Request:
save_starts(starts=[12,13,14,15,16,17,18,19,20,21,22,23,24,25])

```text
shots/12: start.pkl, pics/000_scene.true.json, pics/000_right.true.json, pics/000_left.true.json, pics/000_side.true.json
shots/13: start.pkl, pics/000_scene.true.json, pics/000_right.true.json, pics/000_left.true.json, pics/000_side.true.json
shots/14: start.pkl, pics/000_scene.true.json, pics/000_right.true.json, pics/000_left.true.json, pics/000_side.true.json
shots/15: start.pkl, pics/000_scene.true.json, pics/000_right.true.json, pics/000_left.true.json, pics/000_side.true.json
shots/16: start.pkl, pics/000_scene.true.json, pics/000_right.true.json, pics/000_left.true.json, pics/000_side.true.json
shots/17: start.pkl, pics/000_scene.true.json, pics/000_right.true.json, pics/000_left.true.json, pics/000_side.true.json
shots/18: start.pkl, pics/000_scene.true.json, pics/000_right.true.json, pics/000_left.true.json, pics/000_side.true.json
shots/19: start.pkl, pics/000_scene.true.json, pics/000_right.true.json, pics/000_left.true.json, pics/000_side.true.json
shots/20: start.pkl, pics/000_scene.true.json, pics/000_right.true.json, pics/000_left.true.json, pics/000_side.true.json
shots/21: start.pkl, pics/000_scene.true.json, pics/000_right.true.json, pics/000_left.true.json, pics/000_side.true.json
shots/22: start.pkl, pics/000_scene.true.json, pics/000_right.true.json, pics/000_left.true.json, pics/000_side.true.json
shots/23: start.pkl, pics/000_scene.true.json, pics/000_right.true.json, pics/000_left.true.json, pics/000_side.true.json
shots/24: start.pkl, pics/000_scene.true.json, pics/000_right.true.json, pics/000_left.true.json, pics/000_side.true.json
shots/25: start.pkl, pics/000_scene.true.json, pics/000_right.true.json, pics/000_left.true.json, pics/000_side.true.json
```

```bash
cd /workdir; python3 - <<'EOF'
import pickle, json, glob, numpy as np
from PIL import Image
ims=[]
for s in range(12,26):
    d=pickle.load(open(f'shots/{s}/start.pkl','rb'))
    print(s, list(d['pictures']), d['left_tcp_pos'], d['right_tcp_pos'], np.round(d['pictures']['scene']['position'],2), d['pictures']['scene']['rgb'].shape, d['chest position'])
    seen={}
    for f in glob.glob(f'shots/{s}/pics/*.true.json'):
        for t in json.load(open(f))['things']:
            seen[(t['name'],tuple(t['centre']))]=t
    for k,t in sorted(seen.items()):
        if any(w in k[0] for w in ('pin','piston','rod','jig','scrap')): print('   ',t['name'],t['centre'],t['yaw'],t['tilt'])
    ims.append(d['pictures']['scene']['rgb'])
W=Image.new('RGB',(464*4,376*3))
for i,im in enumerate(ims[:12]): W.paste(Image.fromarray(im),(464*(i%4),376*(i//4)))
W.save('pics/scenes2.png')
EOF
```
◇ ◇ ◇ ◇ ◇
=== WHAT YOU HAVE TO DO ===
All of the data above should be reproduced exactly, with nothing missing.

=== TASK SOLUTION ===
Request:
save_starts(starts=[12,13,14,15,16,17,18,19,20,21,22,23,24,25])

```text
shots/12: start.pkl, pics/000_scene.true.json, pics/000_right.true.json, pics/000_left.true.json, pics/000_side.true.json
shots/13: start.pkl, pics/000_scene.true.json, pics/000_right.true.json, pics/000_left.true.json, pics/000_side.true.json
shots/14: start.pkl, pics/000_scene.true.json, pics/000_right.true.json, pics/000_left.true.json, pics/000_side.true.json
shots/15: start.pkl, pics/000_scene.true.json, pics/000_right.true.json, pics/000_left.true.json, pics/000_side.true.json
shots/16: start.pkl, pics/000_scene.true.json, pics/000_right.true.json, pics/000_left.true.json, pics/000_side.true.json
shots/17: start.pkl, pics/000_scene.true.json, pics/000_right.true.json, pics/000_left.true.json, pics/000_side.true.json
shots/18: start.pkl, pics/000_scene.true.json, pics/000_right.true.json, pics/000_left.true.json, pics/000_side.true.json
shots/19: start.pkl, pics/000_scene.true.json, pics/000_right.true.json, pics/000_left.true.json, pics/000_side.true.json
shots/20: start.pkl, pics/000_scene.true.json, pics/000_right.true.json, pics/000_left.true.json, pics/000_side.true.json
shots/21: start.pkl, pics/000_scene.true.json, pics/000_right.true.json, pics/000_left.true.json, pics/000_side.true.json
shots/22: start.pkl, pics/000_scene.true.json, pics/000_right.true.json, pics/000_left.true.json, pics/000_side.true.json
shots/23: start.pkl, pics/000_scene.true.json, pics/000_right.true.json, pics/000_left.true.json, pics/000_side.true.json
shots/24: start.pkl, pics/000_scene.true.json, pics/000_right.true.json, pics/000_left.true.json, pics/000_side.true.json
shots/25: start.pkl, pics/000_scene.true.json, pics/000_right.true.json, pics/000_left.true.json, pics/000_side.true.json
```

```bash
cd /workdir; python3 - <<'EOF'
import pickle, json, glob, numpy as np
from PIL import Image
ims=[]
for s in range(12,26):
    d=pickle.load(open(f'shots/{s}/start.pkl','rb'))
    print(s, list(d['pictures']), d['left_tcp_pos'], d['right_tcp_pos'], np.round(d['pictures']['scene']['position'],2), d['pictures']['scene']['rgb'].shape, d['chest position'])
    seen={}
    for f in glob.glob(f'shots/{s}/pics/*.true.json'):
        for t in json.load(open(f))['things']:
            seen[(t['name'],tuple(t['centre']))]=t
    for k,t in sorted(seen.items()):
        if any(w in k[0] for w in ('pin','piston','rod','jig','scrap')): print('   ',t['name'],t['centre'],t['yaw'],t['tilt'])
    ims.append(d['pictures']['scene']['rgb'])
W=Image.new('RGB',(464*4,376*3))
for i,im in enumerate(ims[:12]): W.paste(Image.fromarray(im),(464*(i%4),376*(i//4)))
W.save('pics/scenes2.png')
EOF
```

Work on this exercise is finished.